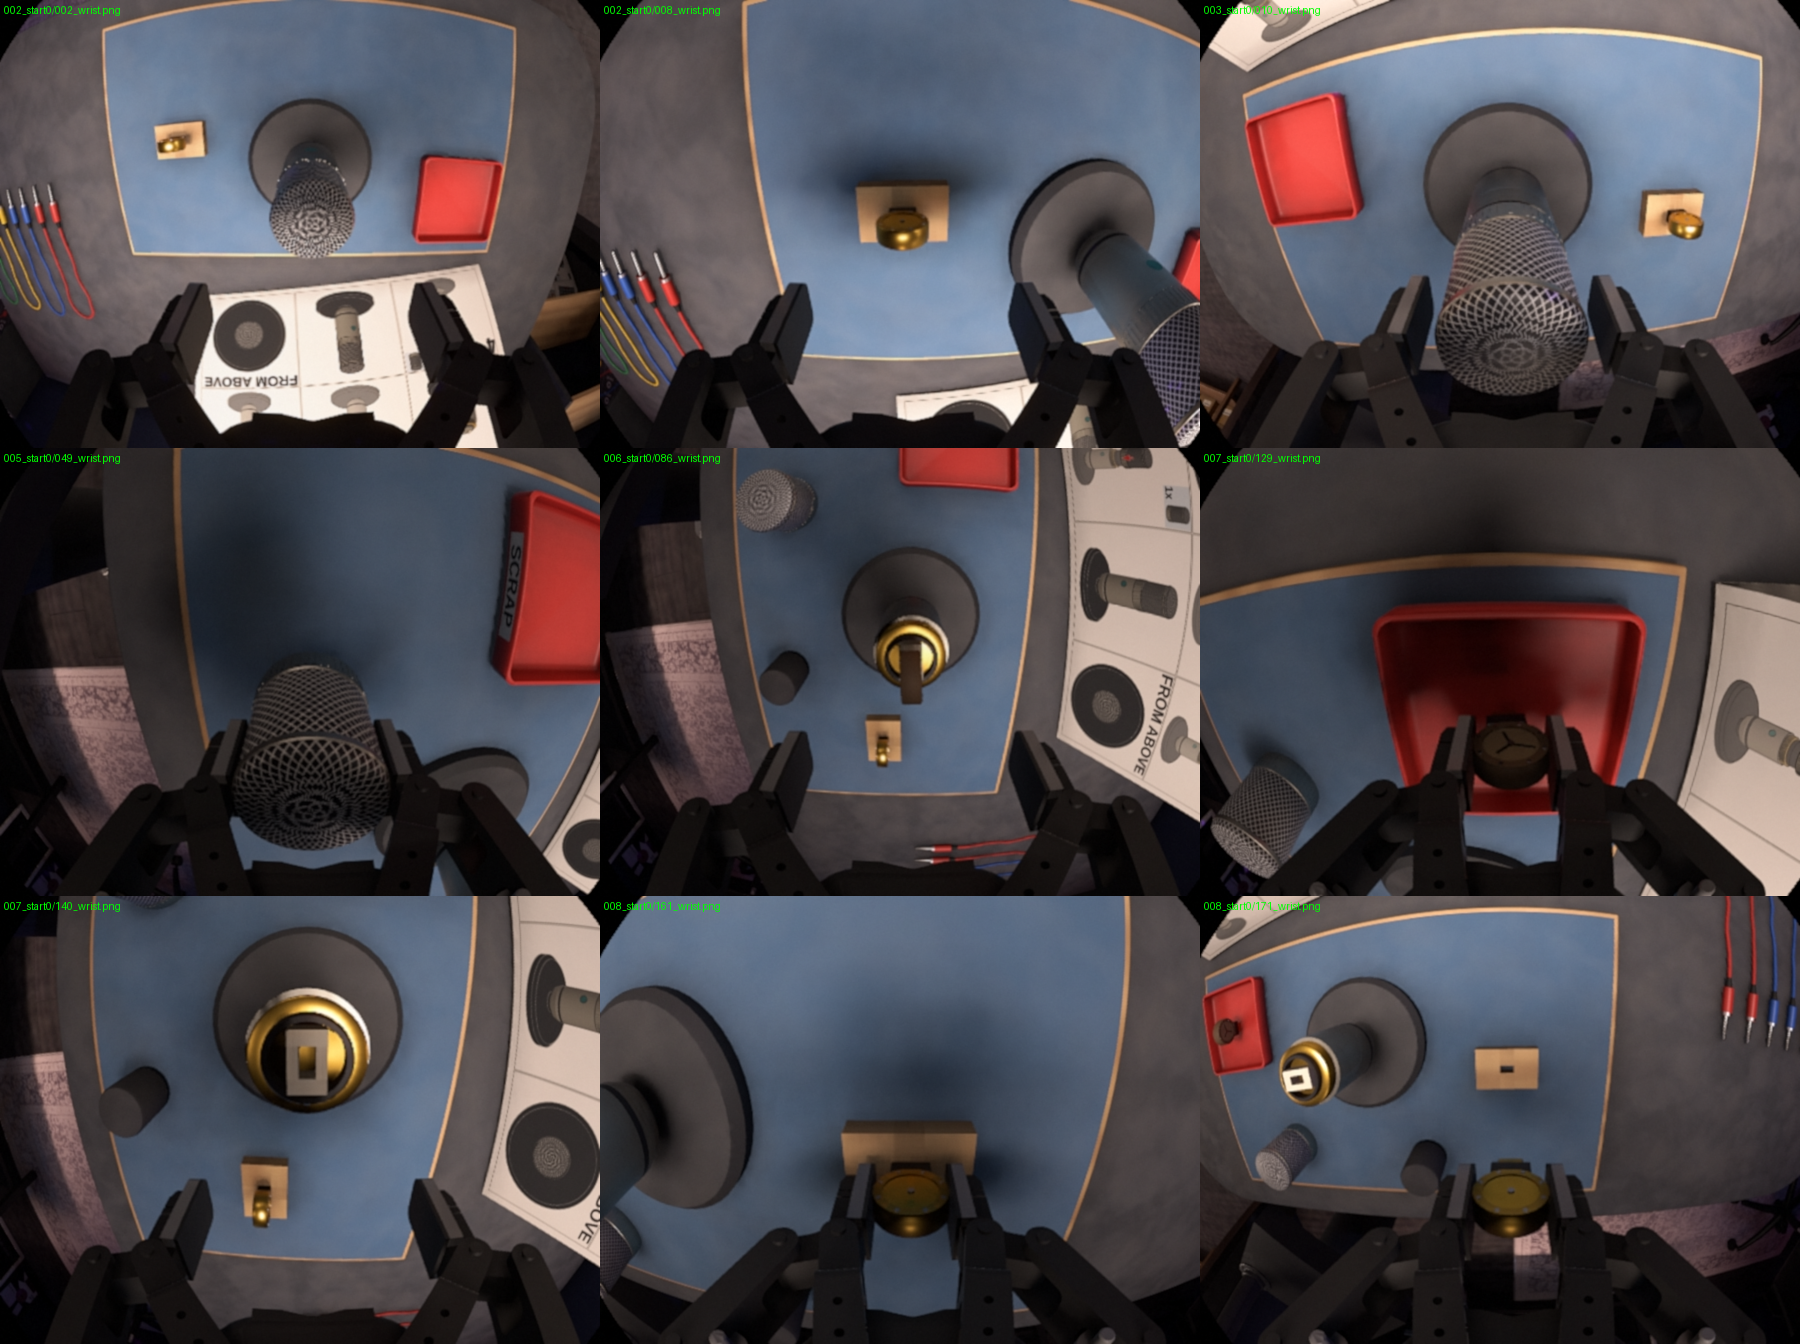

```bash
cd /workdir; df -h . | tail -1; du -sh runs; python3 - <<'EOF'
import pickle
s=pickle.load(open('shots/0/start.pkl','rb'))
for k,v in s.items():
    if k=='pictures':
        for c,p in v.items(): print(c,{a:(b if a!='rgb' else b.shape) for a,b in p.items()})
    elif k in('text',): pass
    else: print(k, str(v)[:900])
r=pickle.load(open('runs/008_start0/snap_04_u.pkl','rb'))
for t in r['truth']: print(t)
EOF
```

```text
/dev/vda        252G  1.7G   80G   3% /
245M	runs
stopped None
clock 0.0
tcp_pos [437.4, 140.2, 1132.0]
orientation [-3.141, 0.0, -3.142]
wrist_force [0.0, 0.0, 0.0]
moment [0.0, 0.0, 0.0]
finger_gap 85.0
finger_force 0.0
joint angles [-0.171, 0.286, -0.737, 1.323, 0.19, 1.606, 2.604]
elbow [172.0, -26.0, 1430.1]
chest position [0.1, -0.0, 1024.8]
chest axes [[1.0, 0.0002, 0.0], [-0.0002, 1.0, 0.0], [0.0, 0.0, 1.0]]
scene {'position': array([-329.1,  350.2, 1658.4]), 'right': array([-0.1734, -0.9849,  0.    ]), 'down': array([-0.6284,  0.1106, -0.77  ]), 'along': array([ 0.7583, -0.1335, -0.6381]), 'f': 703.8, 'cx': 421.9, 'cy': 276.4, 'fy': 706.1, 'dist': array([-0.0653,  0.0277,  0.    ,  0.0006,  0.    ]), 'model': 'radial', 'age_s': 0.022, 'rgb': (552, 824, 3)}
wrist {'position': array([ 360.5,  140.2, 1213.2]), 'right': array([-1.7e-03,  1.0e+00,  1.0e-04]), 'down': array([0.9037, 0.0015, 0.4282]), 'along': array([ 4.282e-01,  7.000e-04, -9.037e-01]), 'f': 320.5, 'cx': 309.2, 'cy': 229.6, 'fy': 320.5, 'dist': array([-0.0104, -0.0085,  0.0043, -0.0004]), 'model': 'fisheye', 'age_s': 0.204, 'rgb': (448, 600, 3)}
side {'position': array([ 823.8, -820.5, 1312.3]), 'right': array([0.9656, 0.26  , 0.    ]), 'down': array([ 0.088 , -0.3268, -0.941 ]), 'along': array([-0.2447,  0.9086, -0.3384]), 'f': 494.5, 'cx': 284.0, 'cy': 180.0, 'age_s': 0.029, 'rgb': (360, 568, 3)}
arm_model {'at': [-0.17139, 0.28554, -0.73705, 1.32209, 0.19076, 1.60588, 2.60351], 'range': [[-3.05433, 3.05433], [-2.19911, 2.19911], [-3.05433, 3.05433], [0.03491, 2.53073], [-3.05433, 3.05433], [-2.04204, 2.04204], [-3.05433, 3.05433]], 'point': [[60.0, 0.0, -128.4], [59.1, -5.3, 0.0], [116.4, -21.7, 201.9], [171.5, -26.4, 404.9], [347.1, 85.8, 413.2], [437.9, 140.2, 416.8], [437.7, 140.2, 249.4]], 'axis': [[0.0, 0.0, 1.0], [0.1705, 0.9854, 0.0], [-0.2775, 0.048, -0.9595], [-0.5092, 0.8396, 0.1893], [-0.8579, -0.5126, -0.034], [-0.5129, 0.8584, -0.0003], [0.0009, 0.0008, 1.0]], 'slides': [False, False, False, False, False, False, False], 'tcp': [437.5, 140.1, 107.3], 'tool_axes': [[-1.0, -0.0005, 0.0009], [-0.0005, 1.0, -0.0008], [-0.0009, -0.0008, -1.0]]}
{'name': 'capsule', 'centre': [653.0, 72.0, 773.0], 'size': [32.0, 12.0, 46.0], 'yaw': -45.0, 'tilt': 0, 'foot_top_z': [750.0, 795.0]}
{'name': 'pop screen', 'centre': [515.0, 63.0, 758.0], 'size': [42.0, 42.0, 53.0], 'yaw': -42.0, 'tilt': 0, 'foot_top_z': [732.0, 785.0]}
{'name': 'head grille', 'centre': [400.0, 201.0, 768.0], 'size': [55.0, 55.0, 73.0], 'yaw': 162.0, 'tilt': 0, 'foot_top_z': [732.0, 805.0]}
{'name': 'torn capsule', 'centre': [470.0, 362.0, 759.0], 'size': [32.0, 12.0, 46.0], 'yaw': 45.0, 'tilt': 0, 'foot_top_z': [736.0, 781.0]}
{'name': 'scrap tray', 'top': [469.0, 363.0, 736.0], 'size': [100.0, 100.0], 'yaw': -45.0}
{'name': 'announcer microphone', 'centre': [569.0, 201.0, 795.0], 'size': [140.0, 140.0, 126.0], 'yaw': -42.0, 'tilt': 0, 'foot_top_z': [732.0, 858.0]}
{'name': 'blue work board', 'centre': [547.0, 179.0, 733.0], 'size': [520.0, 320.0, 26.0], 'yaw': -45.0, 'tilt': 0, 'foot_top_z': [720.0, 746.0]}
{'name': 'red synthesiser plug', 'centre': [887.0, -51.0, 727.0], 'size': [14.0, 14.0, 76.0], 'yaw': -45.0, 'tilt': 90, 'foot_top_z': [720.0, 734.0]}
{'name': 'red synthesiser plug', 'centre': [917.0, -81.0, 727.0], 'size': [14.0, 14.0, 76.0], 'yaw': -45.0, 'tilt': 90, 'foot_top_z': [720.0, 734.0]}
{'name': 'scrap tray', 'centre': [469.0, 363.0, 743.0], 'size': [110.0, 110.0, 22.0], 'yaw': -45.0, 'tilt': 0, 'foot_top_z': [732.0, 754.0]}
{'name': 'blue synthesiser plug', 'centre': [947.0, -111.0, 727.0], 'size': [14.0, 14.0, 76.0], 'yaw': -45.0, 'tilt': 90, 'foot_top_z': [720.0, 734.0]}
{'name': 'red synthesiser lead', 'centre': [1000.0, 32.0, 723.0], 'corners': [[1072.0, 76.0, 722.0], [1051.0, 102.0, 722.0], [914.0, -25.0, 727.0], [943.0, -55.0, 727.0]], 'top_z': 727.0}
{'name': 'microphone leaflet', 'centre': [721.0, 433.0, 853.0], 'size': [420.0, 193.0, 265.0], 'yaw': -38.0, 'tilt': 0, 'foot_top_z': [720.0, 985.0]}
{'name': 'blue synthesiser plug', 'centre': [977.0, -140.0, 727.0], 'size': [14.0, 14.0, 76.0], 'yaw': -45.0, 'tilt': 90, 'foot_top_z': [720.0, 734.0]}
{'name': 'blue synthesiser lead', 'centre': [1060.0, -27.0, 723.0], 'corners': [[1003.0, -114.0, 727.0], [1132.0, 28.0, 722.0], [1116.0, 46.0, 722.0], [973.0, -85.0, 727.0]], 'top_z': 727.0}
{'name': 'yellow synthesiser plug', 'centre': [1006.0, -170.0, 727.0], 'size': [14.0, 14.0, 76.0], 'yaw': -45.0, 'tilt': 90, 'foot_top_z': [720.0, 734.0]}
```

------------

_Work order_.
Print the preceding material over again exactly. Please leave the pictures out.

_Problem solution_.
```bash
cd /workdir; df -h . | tail -1; du -sh runs; python3 - <<'EOF'
import pickle
s=pickle.load(open('shots/0/start.pkl','rb'))
for k,v in s.items():
    if k=='pictures':
        for c,p in v.items(): print(c,{a:(b if a!='rgb' else b.shape) for a,b in p.items()})
    elif k in('text',): pass
    else: print(k, str(v)[:900])
r=pickle.load(open('runs/008_start0/snap_04_u.pkl','rb'))
for t in r['truth']: print(t)
EOF
```

```text
/dev/vda        252G  1.7G   80G   3% /
245M	runs
stopped None
clock 0.0
tcp_pos [437.4, 140.2, 1132.0]
orientation [-3.141, 0.0, -3.142]
wrist_force [0.0, 0.0, 0.0]
moment [0.0, 0.0, 0.0]
finger_gap 85.0
finger_force 0.0
joint angles [-0.171, 0.286, -0.737, 1.323, 0.19, 1.606, 2.604]
elbow [172.0, -26.0, 1430.1]
chest position [0.1, -0.0, 1024.8]
chest axes [[1.0, 0.0002, 0.0], [-0.0002, 1.0, 0.0], [0.0, 0.0, 1.0]]
scene {'position': array([-329.1,  350.2, 1658.4]), 'right': array([-0.1734, -0.9849,  0.    ]), 'down': array([-0.6284,  0.1106, -0.77  ]), 'along': array([ 0.7583, -0.1335, -0.6381]), 'f': 703.8, 'cx': 421.9, 'cy': 276.4, 'fy': 706.1, 'dist': array([-0.0653,  0.0277,  0.    ,  0.0006,  0.    ]), 'model': 'radial', 'age_s': 0.022, 'rgb': (552, 824, 3)}
wrist {'position': array([ 360.5,  140.2, 1213.2]), 'right': array([-1.7e-03,  1.0e+00,  1.0e-04]), 'down': array([0.9037, 0.0015, 0.4282]), 'along': array([ 4.282e-01,  7.000e-04, -9.037e-01]), 'f': 320.5, 'cx': 309.2, 'cy': 229.6, 'fy': 320.5, 'dist': array([-0.0104, -0.0085,  0.0043, -0.0004]), 'model': 'fisheye', 'age_s': 0.204, 'rgb': (448, 600, 3)}
side {'position': array([ 823.8, -820.5, 1312.3]), 'right': array([0.9656, 0.26  , 0.    ]), 'down': array([ 0.088 , -0.3268, -0.941 ]), 'along': array([-0.2447,  0.9086, -0.3384]), 'f': 494.5, 'cx': 284.0, 'cy': 180.0, 'age_s': 0.029, 'rgb': (360, 568, 3)}
arm_model {'at': [-0.17139, 0.28554, -0.73705, 1.32209, 0.19076, 1.60588, 2.60351], 'range': [[-3.05433, 3.05433], [-2.19911, 2.19911], [-3.05433, 3.05433], [0.03491, 2.53073], [-3.05433, 3.05433], [-2.04204, 2.04204], [-3.05433, 3.05433]], 'point': [[60.0, 0.0, -128.4], [59.1, -5.3, 0.0], [116.4, -21.7, 201.9], [171.5, -26.4, 404.9], [347.1, 85.8, 413.2], [437.9, 140.2, 416.8], [437.7, 140.2, 249.4]], 'axis': [[0.0, 0.0, 1.0], [0.1705, 0.9854, 0.0], [-0.2775, 0.048, -0.9595], [-0.5092, 0.8396, 0.1893], [-0.8579, -0.5126, -0.034], [-0.5129, 0.8584, -0.0003], [0.0009, 0.0008, 1.0]], 'slides': [False, False, False, False, False, False, False], 'tcp': [437.5, 140.1, 107.3], 'tool_axes': [[-1.0, -0.0005, 0.0009], [-0.0005, 1.0, -0.0008], [-0.0009, -0.0008, -1.0]]}
{'name': 'capsule', 'centre': [653.0, 72.0, 773.0], 'size': [32.0, 12.0, 46.0], 'yaw': -45.0, 'tilt': 0, 'foot_top_z': [750.0, 795.0]}
{'name': 'pop screen', 'centre': [515.0, 63.0, 758.0], 'size': [42.0, 42.0, 53.0], 'yaw': -42.0, 'tilt': 0, 'foot_top_z': [732.0, 785.0]}
{'name': 'head grille', 'centre': [400.0, 201.0, 768.0], 'size': [55.0, 55.0, 73.0], 'yaw': 162.0, 'tilt': 0, 'foot_top_z': [732.0, 805.0]}
{'name': 'torn capsule', 'centre': [470.0, 362.0, 759.0], 'size': [32.0, 12.0, 46.0], 'yaw': 45.0, 'tilt': 0, 'foot_top_z': [736.0, 781.0]}
{'name': 'scrap tray', 'top': [469.0, 363.0, 736.0], 'size': [100.0, 100.0], 'yaw': -45.0}
{'name': 'announcer microphone', 'centre': [569.0, 201.0, 795.0], 'size': [140.0, 140.0, 126.0], 'yaw': -42.0, 'tilt': 0, 'foot_top_z': [732.0, 858.0]}
{'name': 'blue work board', 'centre': [547.0, 179.0, 733.0], 'size': [520.0, 320.0, 26.0], 'yaw': -45.0, 'tilt': 0, 'foot_top_z': [720.0, 746.0]}
{'name': 'red synthesiser plug', 'centre': [887.0, -51.0, 727.0], 'size': [14.0, 14.0, 76.0], 'yaw': -45.0, 'tilt': 90, 'foot_top_z': [720.0, 734.0]}
{'name': 'red synthesiser plug', 'centre': [917.0, -81.0, 727.0], 'size': [14.0, 14.0, 76.0], 'yaw': -45.0, 'tilt': 90, 'foot_top_z': [720.0, 734.0]}
{'name': 'scrap tray', 'centre': [469.0, 363.0, 743.0], 'size': [110.0, 110.0, 22.0], 'yaw': -45.0, 'tilt': 0, 'foot_top_z': [732.0, 754.0]}
{'name': 'blue synthesiser plug', 'centre': [947.0, -111.0, 727.0], 'size': [14.0, 14.0, 76.0], 'yaw': -45.0, 'tilt': 90, 'foot_top_z': [720.0, 734.0]}
{'name': 'red synthesiser lead', 'centre': [1000.0, 32.0, 723.0], 'corners': [[1072.0, 76.0, 722.0], [1051.0, 102.0, 722.0], [914.0, -25.0, 727.0], [943.0, -55.0, 727.0]], 'top_z': 727.0}
{'name': 'microphone leaflet', 'centre': [721.0, 433.0, 853.0], 'size': [420.0, 193.0, 265.0], 'yaw': -38.0, 'tilt': 0, 'foot_top_z': [720.0, 985.0]}
{'name': 'blue synthesiser plug', 'centre': [977.0, -140.0, 727.0], 'size': [14.0, 14.0, 76.0], 'yaw': -45.0, 'tilt': 90, 'foot_top_z': [720.0, 734.0]}
{'name': 'blue synthesiser lead', 'centre': [1060.0, -27.0, 723.0], 'corners': [[1003.0, -114.0, 727.0], [1132.0, 28.0, 722.0], [1116.0, 46.0, 722.0], [973.0, -85.0, 727.0]], 'top_z': 727.0}
{'name': 'yellow synthesiser plug', 'centre': [1006.0, -170.0, 727.0], 'size': [14.0, 14.0, 76.0], 'yaw': -45.0, 'tilt': 90, 'foot_top_z': [720.0, 734.0]}
```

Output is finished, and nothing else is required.